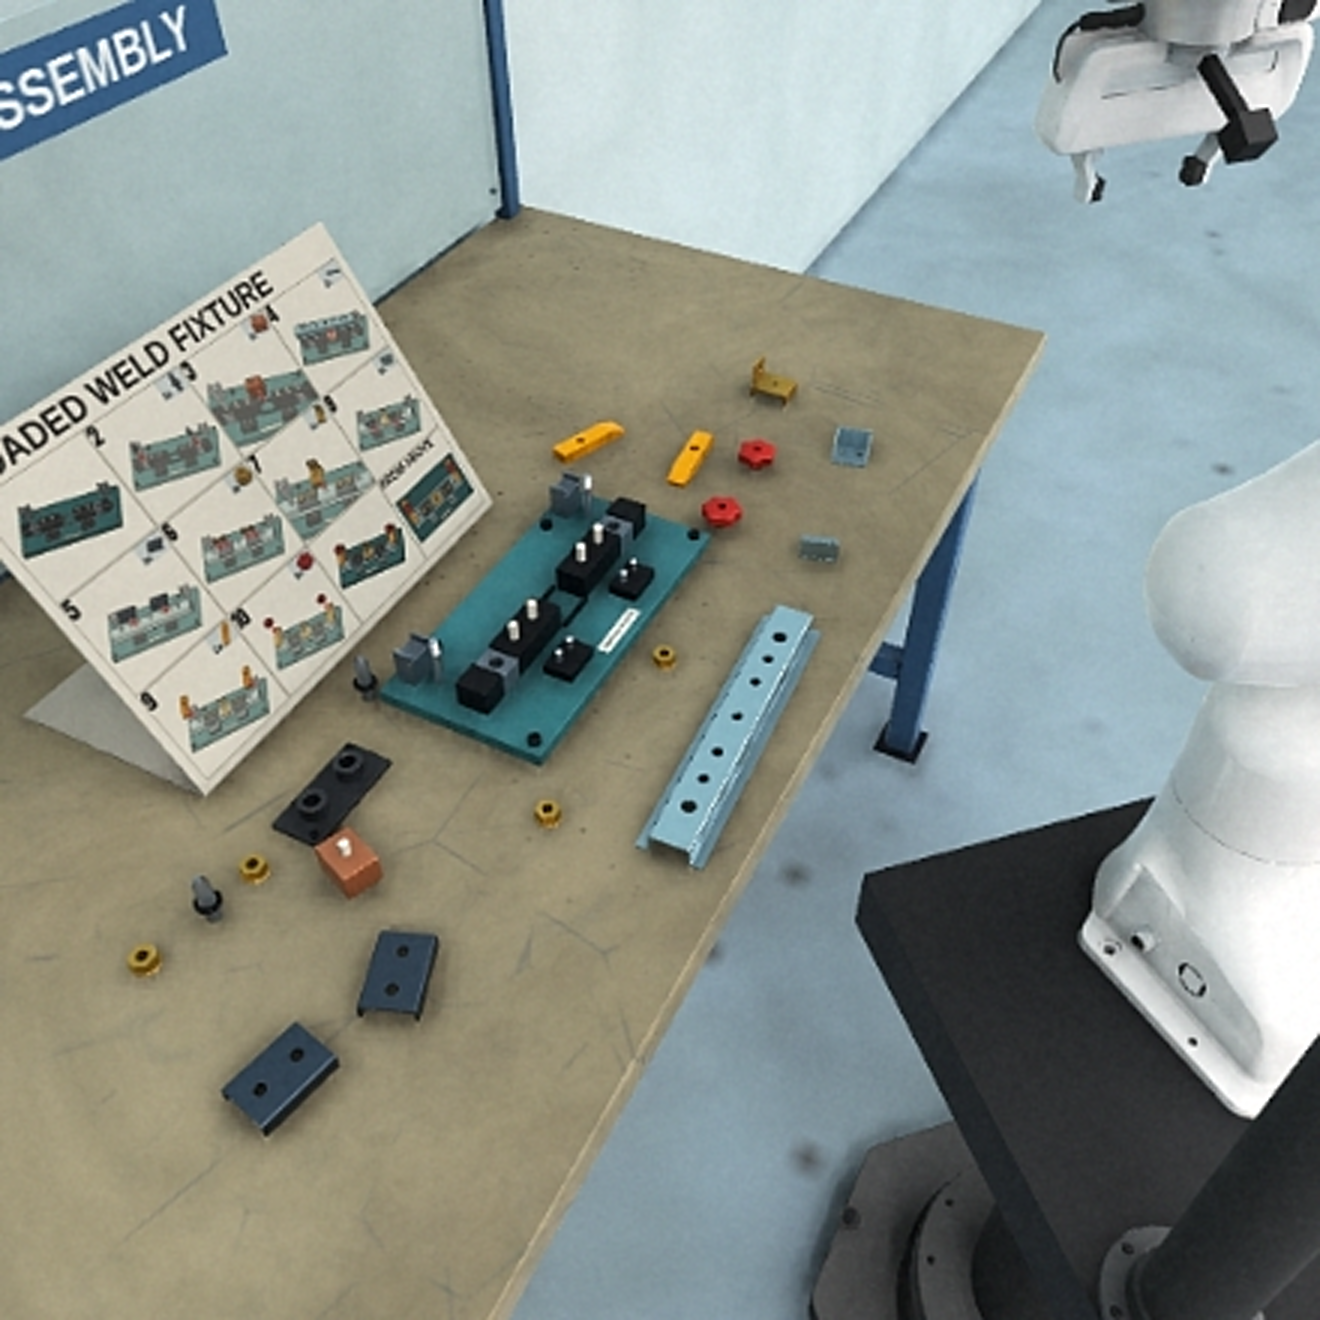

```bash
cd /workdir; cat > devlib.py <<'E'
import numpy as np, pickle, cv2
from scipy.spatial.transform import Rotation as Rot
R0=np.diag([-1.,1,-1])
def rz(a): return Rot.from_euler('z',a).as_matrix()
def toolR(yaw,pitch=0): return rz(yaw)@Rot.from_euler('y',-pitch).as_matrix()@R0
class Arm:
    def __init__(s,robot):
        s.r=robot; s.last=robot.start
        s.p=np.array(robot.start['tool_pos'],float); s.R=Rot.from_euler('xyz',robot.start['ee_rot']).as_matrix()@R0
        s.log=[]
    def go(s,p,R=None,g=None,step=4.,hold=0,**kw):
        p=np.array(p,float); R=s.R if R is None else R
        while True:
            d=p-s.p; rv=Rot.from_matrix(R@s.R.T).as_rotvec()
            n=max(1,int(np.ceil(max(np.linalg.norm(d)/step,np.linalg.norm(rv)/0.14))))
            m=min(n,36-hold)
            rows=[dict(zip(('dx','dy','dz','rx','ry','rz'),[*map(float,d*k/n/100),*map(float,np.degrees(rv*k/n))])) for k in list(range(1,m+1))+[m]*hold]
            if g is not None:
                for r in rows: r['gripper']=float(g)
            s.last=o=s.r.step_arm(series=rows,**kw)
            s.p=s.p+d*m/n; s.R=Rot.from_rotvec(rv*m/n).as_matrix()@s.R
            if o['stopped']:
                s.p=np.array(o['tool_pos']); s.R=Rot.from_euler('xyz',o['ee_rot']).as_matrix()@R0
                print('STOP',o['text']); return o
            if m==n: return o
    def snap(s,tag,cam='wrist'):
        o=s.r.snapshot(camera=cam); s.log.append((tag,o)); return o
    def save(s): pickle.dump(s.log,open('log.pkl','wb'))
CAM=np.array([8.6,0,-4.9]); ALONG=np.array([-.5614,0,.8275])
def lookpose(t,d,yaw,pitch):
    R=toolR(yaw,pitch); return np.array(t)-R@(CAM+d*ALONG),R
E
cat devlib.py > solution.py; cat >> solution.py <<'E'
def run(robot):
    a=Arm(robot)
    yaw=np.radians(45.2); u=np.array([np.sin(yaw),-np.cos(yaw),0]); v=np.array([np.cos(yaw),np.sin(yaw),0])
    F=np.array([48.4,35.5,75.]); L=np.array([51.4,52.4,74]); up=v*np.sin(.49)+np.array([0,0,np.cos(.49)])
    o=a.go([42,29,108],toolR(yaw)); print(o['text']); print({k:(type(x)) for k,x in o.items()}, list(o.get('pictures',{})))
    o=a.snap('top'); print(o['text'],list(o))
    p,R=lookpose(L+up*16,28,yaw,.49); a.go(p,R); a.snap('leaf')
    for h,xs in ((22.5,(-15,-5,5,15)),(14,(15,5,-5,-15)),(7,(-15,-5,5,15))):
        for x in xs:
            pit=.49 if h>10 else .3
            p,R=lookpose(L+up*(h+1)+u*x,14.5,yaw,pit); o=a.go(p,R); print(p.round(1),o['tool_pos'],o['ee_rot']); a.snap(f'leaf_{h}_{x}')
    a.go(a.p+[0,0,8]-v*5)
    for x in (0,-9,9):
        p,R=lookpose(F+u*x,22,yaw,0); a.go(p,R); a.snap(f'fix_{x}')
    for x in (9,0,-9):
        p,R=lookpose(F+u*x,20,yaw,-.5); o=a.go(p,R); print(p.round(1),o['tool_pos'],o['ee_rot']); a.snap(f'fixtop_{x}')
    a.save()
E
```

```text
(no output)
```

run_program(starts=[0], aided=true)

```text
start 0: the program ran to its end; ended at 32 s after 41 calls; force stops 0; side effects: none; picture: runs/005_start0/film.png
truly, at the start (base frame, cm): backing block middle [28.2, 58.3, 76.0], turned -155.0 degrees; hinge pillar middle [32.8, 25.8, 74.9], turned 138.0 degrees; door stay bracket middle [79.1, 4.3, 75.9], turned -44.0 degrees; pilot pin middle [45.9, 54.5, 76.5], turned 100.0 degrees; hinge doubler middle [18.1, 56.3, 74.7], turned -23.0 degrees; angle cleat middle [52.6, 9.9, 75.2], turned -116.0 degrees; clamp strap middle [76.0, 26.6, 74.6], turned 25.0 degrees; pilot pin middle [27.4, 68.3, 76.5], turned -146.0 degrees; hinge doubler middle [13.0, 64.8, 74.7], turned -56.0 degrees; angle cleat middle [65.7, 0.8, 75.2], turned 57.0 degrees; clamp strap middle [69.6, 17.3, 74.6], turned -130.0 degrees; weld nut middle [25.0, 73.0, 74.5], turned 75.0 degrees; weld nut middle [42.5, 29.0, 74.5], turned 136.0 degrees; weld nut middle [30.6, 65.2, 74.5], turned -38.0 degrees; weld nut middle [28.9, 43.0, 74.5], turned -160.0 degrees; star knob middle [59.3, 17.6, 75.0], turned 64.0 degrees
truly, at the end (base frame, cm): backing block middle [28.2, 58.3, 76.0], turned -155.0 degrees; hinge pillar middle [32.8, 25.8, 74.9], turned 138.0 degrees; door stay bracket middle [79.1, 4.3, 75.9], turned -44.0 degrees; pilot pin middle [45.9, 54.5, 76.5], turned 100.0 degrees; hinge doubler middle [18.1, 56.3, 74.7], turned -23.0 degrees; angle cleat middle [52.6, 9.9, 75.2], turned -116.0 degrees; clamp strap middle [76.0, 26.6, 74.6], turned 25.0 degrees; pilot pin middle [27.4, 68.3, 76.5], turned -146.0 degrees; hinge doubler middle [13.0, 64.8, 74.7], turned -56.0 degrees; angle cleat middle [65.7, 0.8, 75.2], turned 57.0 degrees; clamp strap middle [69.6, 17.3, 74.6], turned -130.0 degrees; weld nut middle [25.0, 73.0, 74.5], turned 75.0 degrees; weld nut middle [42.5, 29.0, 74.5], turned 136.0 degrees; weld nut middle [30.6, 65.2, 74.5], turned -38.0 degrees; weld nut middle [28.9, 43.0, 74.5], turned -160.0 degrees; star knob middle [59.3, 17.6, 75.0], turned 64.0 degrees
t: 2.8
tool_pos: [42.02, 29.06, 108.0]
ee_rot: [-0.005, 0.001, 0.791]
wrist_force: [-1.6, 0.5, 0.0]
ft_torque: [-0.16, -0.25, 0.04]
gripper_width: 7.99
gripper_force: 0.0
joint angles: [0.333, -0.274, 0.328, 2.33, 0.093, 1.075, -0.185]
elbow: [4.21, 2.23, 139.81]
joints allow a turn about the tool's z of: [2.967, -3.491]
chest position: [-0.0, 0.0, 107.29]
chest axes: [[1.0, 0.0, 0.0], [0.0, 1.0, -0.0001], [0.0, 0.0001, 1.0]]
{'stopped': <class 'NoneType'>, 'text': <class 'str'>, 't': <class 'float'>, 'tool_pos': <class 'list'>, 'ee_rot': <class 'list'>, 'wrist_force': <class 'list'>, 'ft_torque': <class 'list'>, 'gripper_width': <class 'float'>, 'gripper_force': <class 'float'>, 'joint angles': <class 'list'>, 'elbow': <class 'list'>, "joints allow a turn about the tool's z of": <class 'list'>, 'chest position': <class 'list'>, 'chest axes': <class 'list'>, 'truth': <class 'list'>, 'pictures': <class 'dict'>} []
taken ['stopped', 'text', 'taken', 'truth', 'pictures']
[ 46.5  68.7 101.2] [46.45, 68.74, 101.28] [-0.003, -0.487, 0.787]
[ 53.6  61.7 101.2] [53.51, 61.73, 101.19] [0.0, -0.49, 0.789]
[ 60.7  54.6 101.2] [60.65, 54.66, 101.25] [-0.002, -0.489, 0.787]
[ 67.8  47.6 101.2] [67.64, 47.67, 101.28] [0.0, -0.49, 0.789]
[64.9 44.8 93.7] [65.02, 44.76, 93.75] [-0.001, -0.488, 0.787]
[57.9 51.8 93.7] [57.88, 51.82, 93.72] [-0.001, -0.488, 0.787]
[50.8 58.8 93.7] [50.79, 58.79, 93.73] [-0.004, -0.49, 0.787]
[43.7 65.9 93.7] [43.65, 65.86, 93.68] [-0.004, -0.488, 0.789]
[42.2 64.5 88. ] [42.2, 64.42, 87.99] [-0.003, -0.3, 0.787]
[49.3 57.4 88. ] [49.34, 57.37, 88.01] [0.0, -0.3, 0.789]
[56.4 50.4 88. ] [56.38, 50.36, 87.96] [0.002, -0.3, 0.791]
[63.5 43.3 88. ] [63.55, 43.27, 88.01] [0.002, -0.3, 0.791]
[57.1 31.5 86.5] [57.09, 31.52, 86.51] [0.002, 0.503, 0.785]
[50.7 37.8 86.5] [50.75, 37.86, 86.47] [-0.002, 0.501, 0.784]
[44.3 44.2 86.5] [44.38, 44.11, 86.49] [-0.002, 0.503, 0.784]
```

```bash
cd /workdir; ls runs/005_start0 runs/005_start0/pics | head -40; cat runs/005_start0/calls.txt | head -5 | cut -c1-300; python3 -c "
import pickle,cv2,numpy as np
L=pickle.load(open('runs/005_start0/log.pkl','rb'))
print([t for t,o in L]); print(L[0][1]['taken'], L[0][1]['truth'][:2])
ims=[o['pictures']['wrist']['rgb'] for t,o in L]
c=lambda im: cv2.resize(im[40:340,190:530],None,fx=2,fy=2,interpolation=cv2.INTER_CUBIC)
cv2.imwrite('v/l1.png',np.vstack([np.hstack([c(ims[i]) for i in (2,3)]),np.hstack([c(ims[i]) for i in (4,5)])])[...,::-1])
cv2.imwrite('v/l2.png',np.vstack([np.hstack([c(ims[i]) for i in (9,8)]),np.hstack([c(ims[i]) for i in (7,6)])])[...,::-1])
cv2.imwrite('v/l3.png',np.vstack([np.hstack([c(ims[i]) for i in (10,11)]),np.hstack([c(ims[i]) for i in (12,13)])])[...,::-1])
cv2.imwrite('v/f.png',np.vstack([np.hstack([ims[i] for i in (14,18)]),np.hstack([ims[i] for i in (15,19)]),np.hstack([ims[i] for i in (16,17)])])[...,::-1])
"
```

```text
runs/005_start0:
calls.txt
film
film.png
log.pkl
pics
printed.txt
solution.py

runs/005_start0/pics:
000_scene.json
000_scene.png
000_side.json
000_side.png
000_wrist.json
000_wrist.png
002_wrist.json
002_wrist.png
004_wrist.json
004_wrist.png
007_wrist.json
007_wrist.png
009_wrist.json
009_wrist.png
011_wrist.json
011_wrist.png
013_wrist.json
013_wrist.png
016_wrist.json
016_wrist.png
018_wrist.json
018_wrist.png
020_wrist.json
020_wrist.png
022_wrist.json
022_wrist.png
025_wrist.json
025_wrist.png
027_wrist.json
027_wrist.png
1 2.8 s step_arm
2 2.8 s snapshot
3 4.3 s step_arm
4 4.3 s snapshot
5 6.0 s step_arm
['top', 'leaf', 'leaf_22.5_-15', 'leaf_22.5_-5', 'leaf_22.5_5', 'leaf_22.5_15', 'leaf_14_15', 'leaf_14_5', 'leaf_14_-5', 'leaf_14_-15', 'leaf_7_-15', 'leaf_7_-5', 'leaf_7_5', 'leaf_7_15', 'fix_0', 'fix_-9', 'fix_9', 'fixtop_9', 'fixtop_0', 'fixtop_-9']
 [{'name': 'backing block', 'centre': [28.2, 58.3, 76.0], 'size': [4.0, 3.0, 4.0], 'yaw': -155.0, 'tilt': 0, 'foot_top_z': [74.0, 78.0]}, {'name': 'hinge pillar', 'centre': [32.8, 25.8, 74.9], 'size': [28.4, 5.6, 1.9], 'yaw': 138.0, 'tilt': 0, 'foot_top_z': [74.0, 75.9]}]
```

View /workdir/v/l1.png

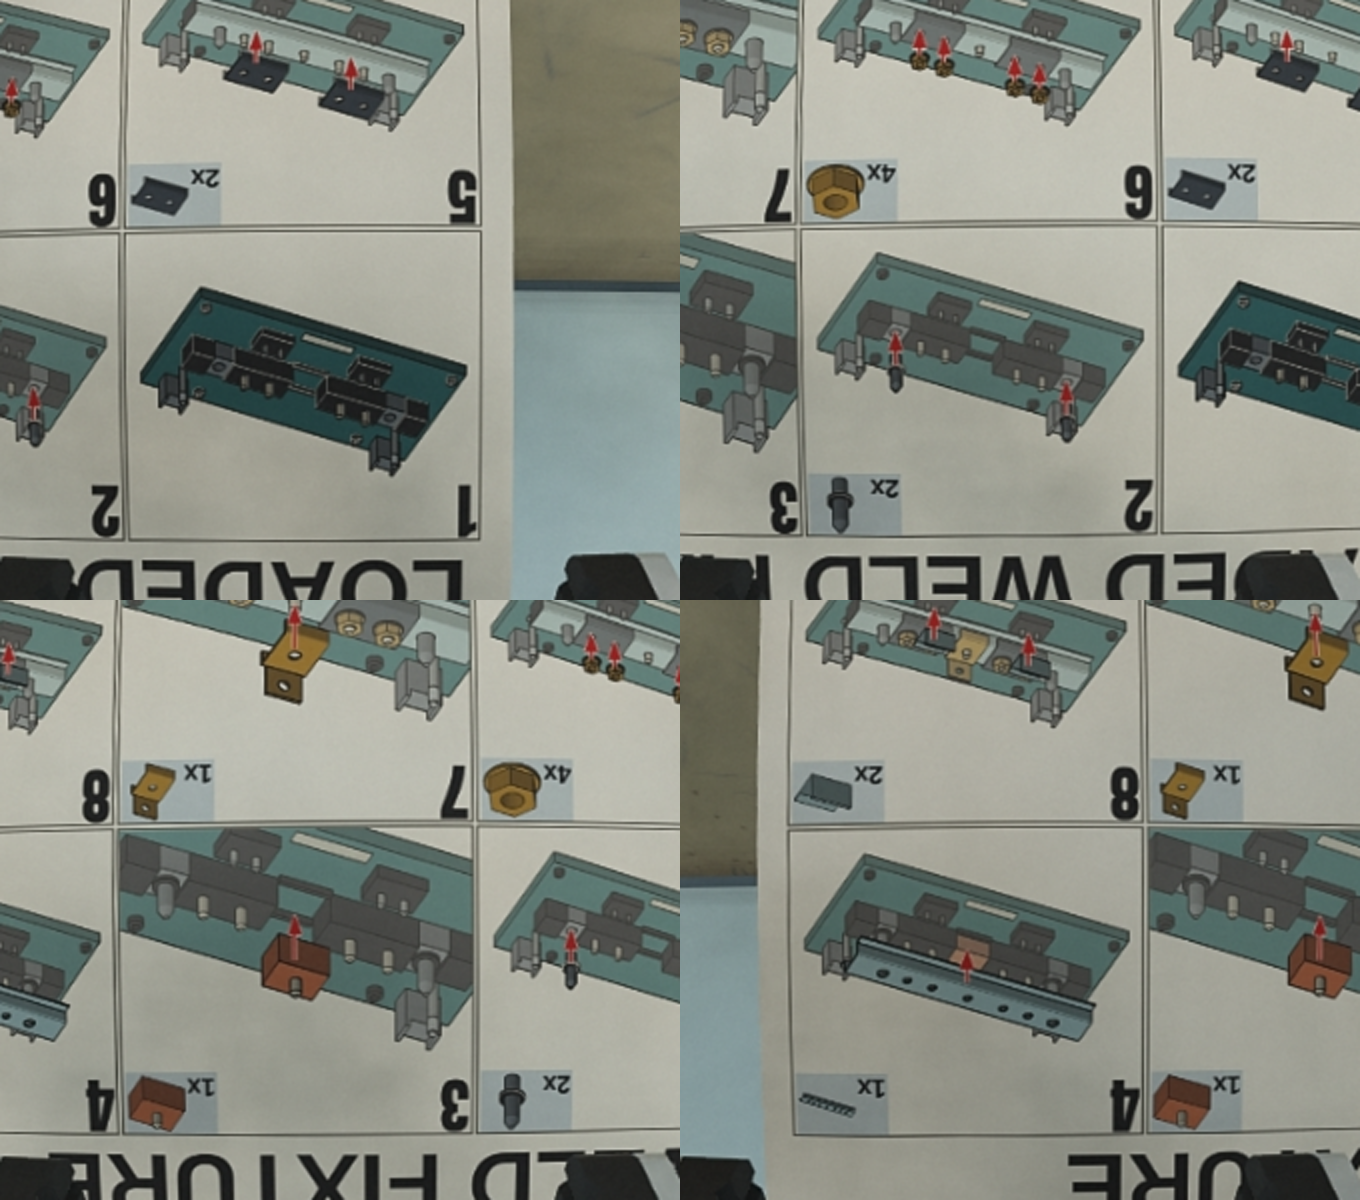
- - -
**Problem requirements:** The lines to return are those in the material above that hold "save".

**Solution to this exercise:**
    def save(s): pickle.dump(s.log,open('log.pkl','wb'))
    a.save()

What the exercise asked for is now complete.